The Influence of Ozone Changes on the Stratospheric Dynamics in 4xCO2 Climate Simulations

Kurzfassung

Ozone modifies the temperature in the stratosphere and thus it is important to quantify the climate impacts exerted by stratospheric ozone in climate models. This could yield new insights into the role of the ozone layer in the climate system. An increase in the CO2 concentrations in this system changes the temperatures and dynamics of the troposphere and stratosphere and thereby also the ozone concentrations. Since ozone absorbs longwave and shortwave radiation, the altered ozone distribution, in turn, affects temperatures and thus also modifies the CO2-induced changes in stratospheric dynamics. The stratospheric dynamics influence the transport of trace gases like ozone and water vapor and can also impact the tropospheric dynamics. This motivates to study these in detail. Therefore, model simulations were performed using a climate-chemistry model in which CO2 concentrations were quadrupled compared to pre-industrial times. For the 4xCO2 simulation, this was done once by prescribing an unchanged (pre-industrial) ozone distribution and once a changed ozone distribution from a previous 4xCO2 simulation. The change in ozone leads to a significant strengthening of the stratospheric easterly winds in summer, as well as a systematic weakening of the polar vortex in both hemispheres. In addition, the duration of the polar vortex period is shorter due to the CO2-induced change in the ozone field.

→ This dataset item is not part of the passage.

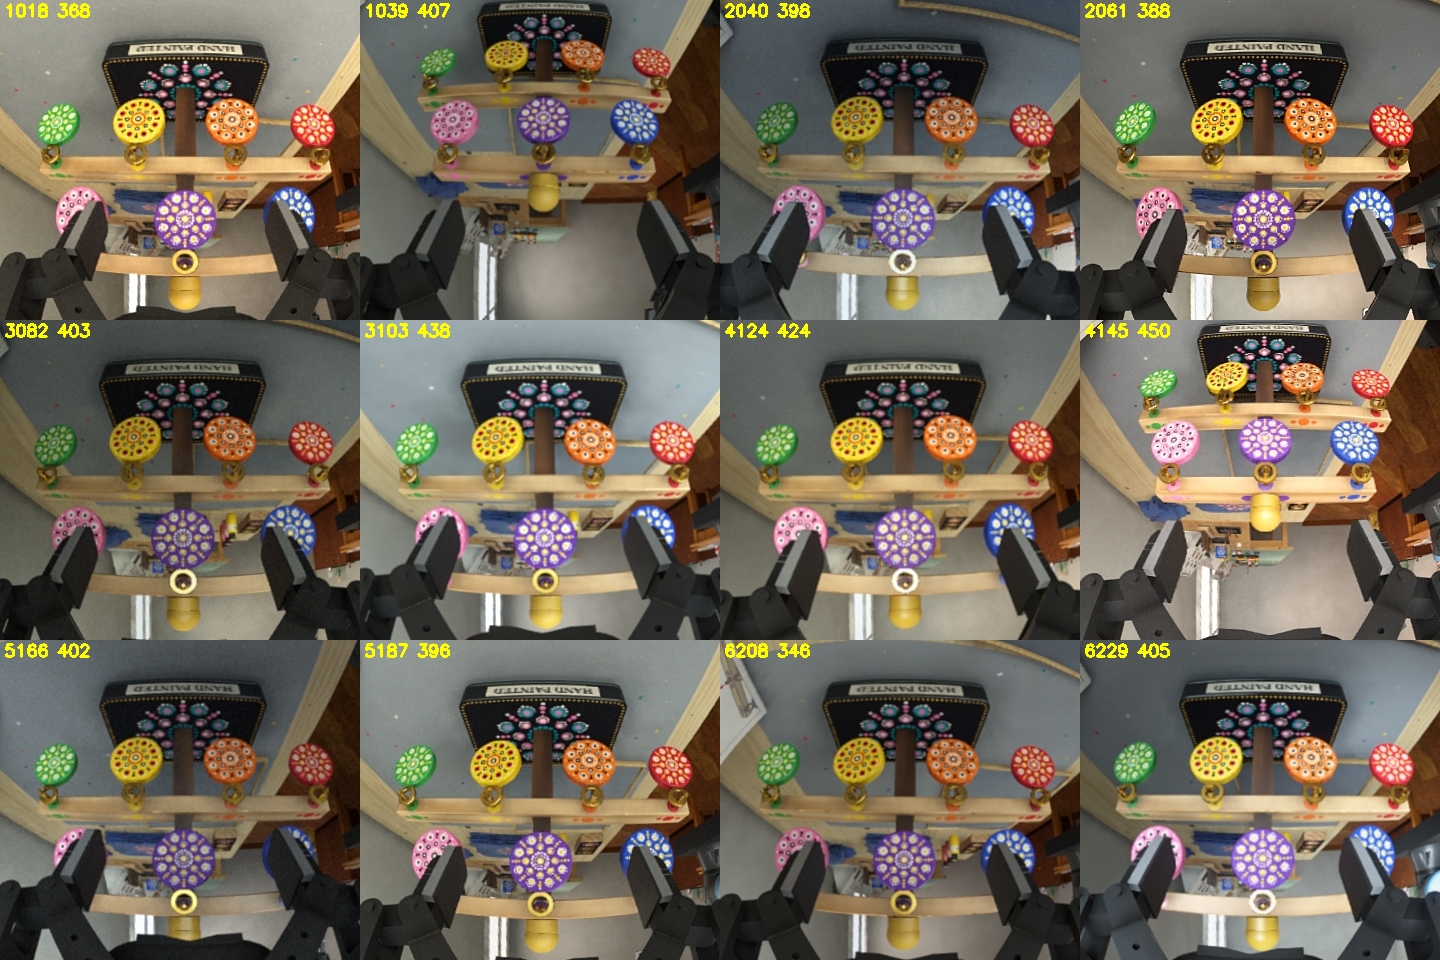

Furthermore, the Brewer-Dobson circulation (BDC) changes as diagnosed by the mass streamfunction. This diagnostic shows that the CO2-induced acceleration of the residual circulation is systematically damped. But the damping is only significant in the summer shallow branch. Another way to analyze the change in the full transport circulation, the BDC, is the diagnostic of the age of air (AoA). Due to ozone changes an AoA increase can be analyzed in the entire stratosphere, although there are no significant changes in the mass streamfunction in the most regions. The ozone induced changes in the stratosphere also affect the troposphere. The tropospheric polar front jet in the Southern Hemisphere (SH) experiences a systematically weaker shift toward the pole due to a changed ozone distribution. These results make clear that CO2-induced ozone changes in the stratosphere have a discernible impact on temperature and dynamics there and in the troposphere. This underline the relevance of realistic representations of ozone distributions in climate models.